Mark Finnane, ed. - The Difficulties of My Position

Mark Finnane, ed.,

The Difficulties of My Position:

The Diaries of Prison Governor John Buckley Castieau 1855-1884

Canberra: National Library of Australia, 2004

Paperback xxiv + 324pp. 0 642 10793 9

Part of the charm of reading Victorian diaries lies in our awareness that the fragile worlds of gentility they evoke were perennially at risk from disease and disaster, always on the verge of being overwhelmed by the awfulness of surrounding real life. Few journals convey this bizarre juxtaposition so memorably as those of J.B. Castieau, prison governor first at Beechworth in Victoria and later in charge of ‘Castieau’s hotel’, otherwise known as Melbourne Gaol. He was a gold-rush immigrant with marginal social pretensions, the son of an army major and child of a broken marriage, who sank considerably in the class hierarchy when he took his first job, in 1852, as a mere turnkey at the big-city prison where he would later supervise the execution of Ned Kelly.

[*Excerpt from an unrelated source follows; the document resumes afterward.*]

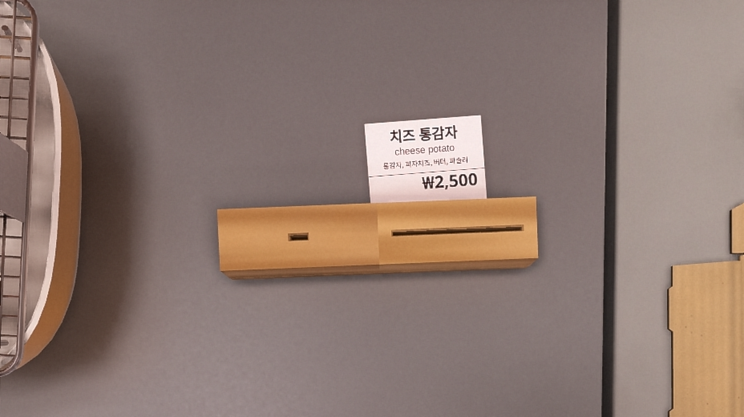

In Castieau’s case, part of the challenge to respectability came from within: he could not handle the colonial custom of shouting rounds of ‘nobblers’ and was often at risk of drinking more than was good for him, an inconvenient weakness in one dedicated to uphold law and right conduct. In 1873 he saw the inside of the cells himself, and for a time was demoted in the prison service. Renewed allegations forced him out at the age of 53 in 1884, and he died soon after. Castieau delighted in being a club-man, and the diaries are especially valuable in bringing to life this important area of male social life. As Finnane remarks, it is only necessary to look at the public architecture of Beechworth today to be struck by the enterprise of mid-Victorian Australians in recreating the institutions of the old country in a colonial setting, and Castieau’s diaries show the buildings alive with the people who animated them. They also throw a good deal of light on his marriage, as his loving and long-suffering wife coped with his temper and temptations.

But it is in the interweaving of these various worlds, the constant surreal overlap between the familiar and the terrible, that the real attraction of the material is to be found. Take the case of Edward Feeney and Charles Marks, who resolved to leave the world together. They bought two pistols and commissioned a portrait photograph in which each pointed his gun at the other’s heart. (The photographer apparently did not think this at all unusual: what else were Melbourne snappers asked to record?) The two friends then adjourned to a park and drank a great deal of colonial wine, an indulgence that perhaps explained why their suicide pact went astray. An unscathed Feeney killed Marks and then calmly lit a cigar. Backed by the majesty of the law, the judge who sentenced him to death complained that Feeney might at least have blown his own brains out. A month later, Castieau supervised the execution. The hangman fumbled the preliminaries. ‘At such a time a second seems like a minute & a minute almost an hour.’ He also bungled the actual killing, but this review is no place to give details. The prison doctor dismissed Feeney’s death struggles as merely muscular reflex, and then called in medical students for the rare luxury of the dissection of a fresh corpse. Particular attention was given to investigating signs of suspected homosexual activity, but for these too the reviewer must refer the reader to the text. On that occasion, Castieau seems to have had a night at home, but the next evening he was back at his club, drinking and talking politics. Thanks to the combination of Castieau’s almost Pepysian quizzical self-observation and Mark Finnane’s deft and scholarly editing, this volume is a notable contribution to the social history not just of Australia but of the whole English-speaking world. Finnane gives us about one-sixth of the discontinuous text held by the National Library in Canberra. There may have been other volumes, but it seems that drink and disillusion gradually took their toll on the diarist’s commitment. As a result, we shall probably never recapture that moment in November 1880 when John Castieau and Edward Kelly stood side by side on the Melbourne scaffold in the face of eternity.